Making sure your health is in the utmost shape may make it easier for you to get pregnant, may make your pregnancy easier, and it starts your baby off on the right track healthwise. An article written by Tamekia Rice and updated on October 9th, 2019 on parents.com lists these as some of the checks you should get before trying to conceive.
1. A General Checkup: At an appointment for a general checkup, your doctor will talk with you and ask you questions about lifestyle habits, medical history etc to get an overall view of your health. This may mean other screenings such as blood pressure checks, pap smears etc. Your doctor will also address any chronic health issues, like diabetes, hypertension, to make sure they’re under control before you become pregnant, says Dr. James, aboard certified ob-gyn at Saddleback Memorial Medical Center, Laguna Hills, California. Both parties should see their doctors in case of any issues that may affect fertility.
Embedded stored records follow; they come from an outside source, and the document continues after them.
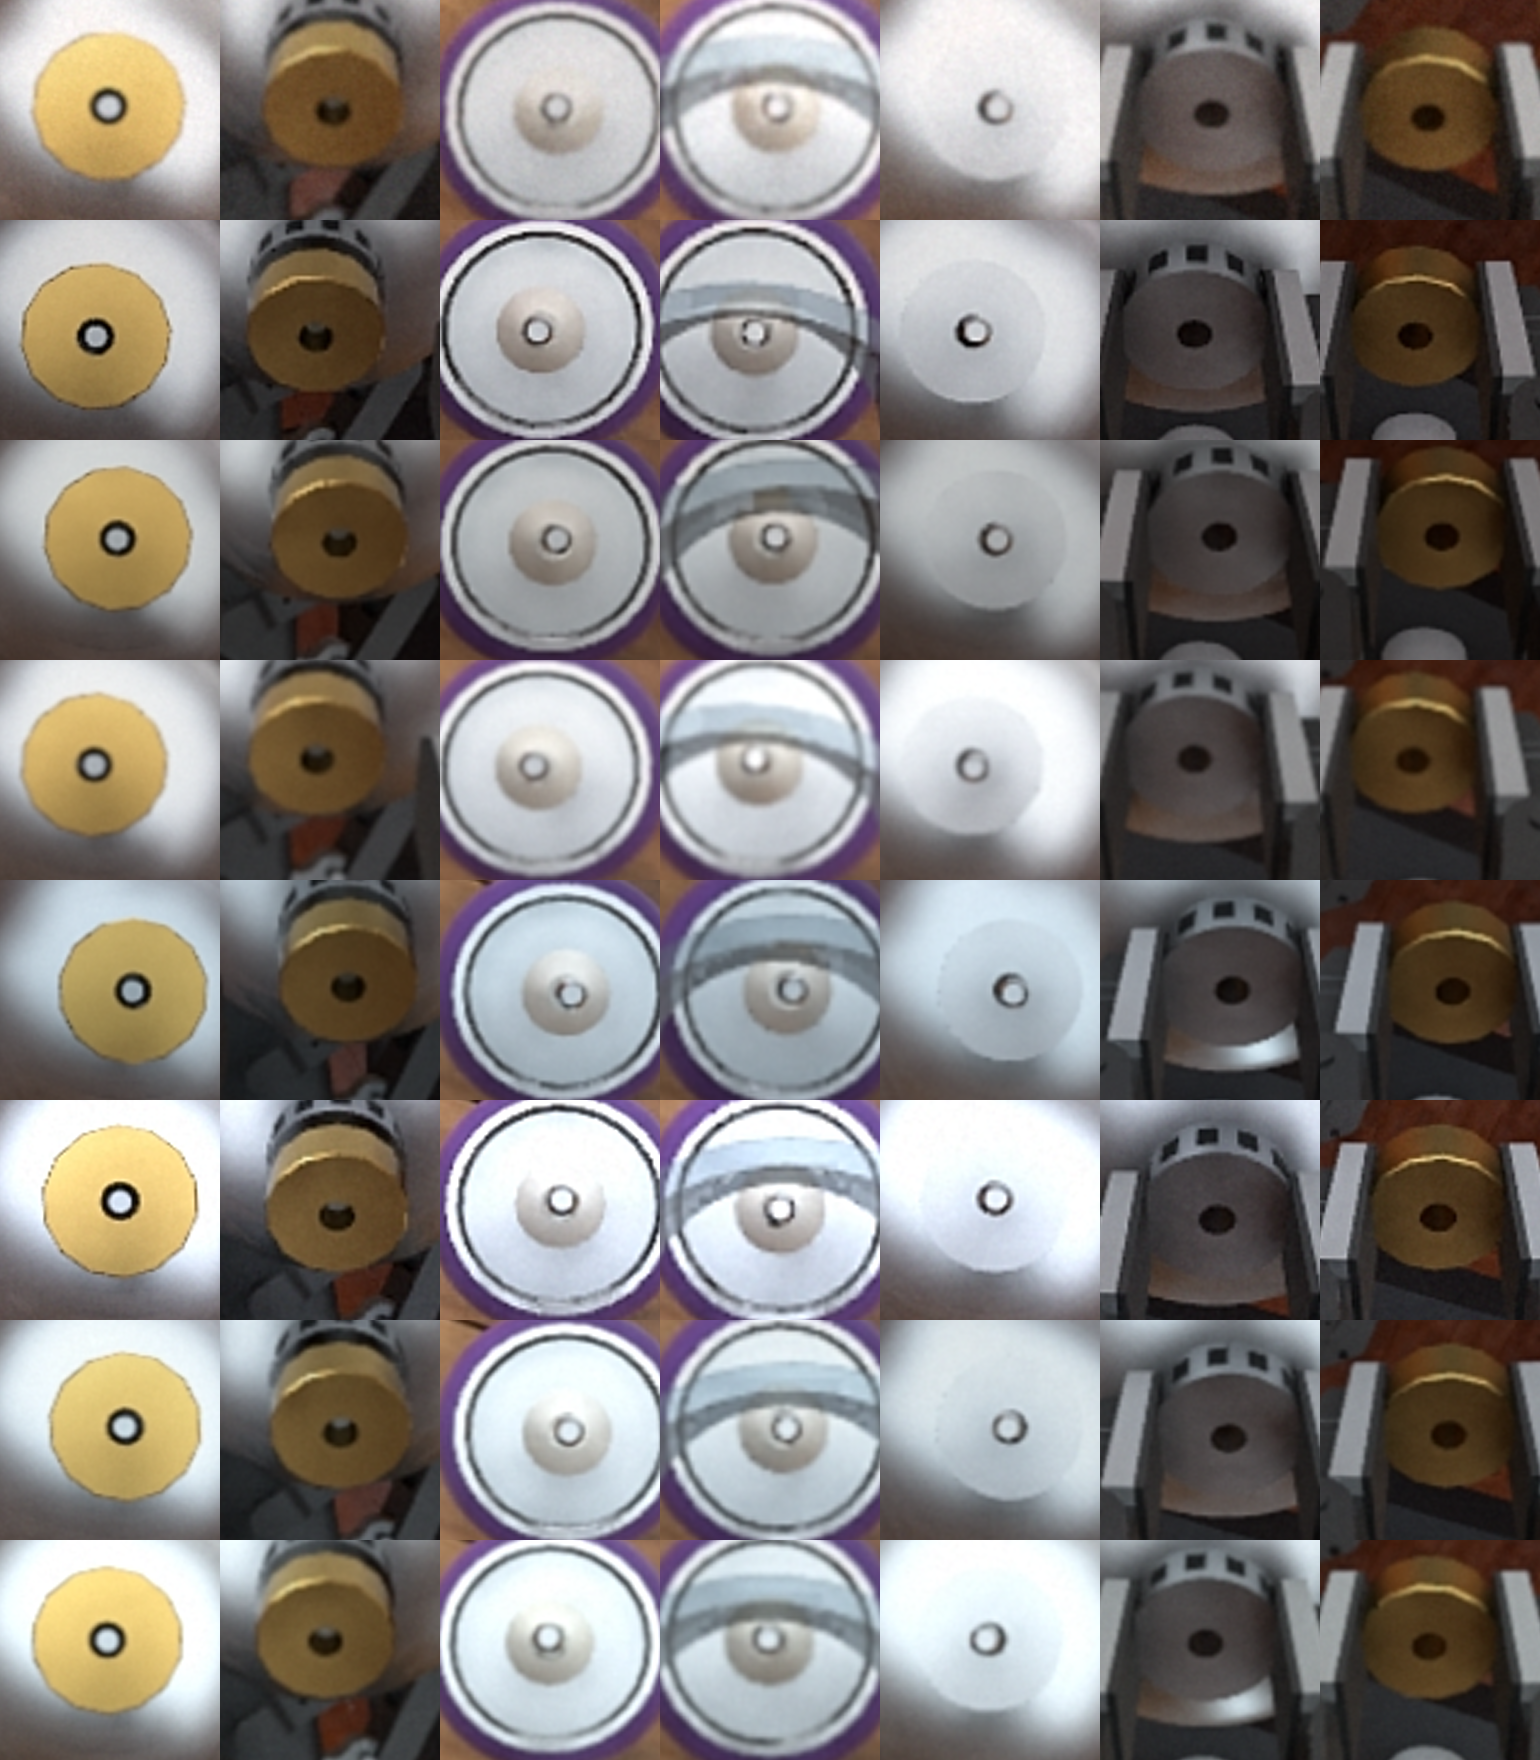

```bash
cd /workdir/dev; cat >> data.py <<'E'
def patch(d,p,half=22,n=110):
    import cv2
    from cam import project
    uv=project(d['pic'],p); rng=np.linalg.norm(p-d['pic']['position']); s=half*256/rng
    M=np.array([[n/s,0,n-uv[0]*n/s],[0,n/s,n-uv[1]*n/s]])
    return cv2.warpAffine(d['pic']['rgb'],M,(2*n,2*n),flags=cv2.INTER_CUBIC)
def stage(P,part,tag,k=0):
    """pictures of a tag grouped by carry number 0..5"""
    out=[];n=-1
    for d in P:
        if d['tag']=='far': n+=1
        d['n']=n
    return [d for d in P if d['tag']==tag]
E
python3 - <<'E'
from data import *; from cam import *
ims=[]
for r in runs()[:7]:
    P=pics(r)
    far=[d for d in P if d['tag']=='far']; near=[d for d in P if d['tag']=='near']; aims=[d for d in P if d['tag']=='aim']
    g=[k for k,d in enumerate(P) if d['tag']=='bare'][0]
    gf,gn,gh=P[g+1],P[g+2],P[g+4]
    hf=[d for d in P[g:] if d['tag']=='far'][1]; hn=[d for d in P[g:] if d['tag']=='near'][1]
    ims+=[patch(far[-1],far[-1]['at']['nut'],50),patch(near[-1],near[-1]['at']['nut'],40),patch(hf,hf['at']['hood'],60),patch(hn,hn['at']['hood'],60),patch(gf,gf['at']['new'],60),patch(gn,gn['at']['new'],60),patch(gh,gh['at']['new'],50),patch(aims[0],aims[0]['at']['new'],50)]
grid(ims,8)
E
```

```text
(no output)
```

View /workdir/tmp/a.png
2. If you’re planning to become pregnant, it’s important to confirm your vaccinations are current so that you can avoid illnesses that may be harmful for your pregnancy or your baby, says Dr. James. The ideal time to verify and get your vaccines is about 3-6 months before you plan to become pregnant.
3. Sexually transmitted infections (STIs): Untreated STIs can cause very serious problems for your pregnancy and baby. For example, chlamydia has been linked to preterm labor and low birth weight and syphilis has been linked to premature birth, as well as stillbirth, and problems with multiple organs. Dr. James recommends both partners be screened as that way you can receive treatment and take any necessary precautions to protect your future baby.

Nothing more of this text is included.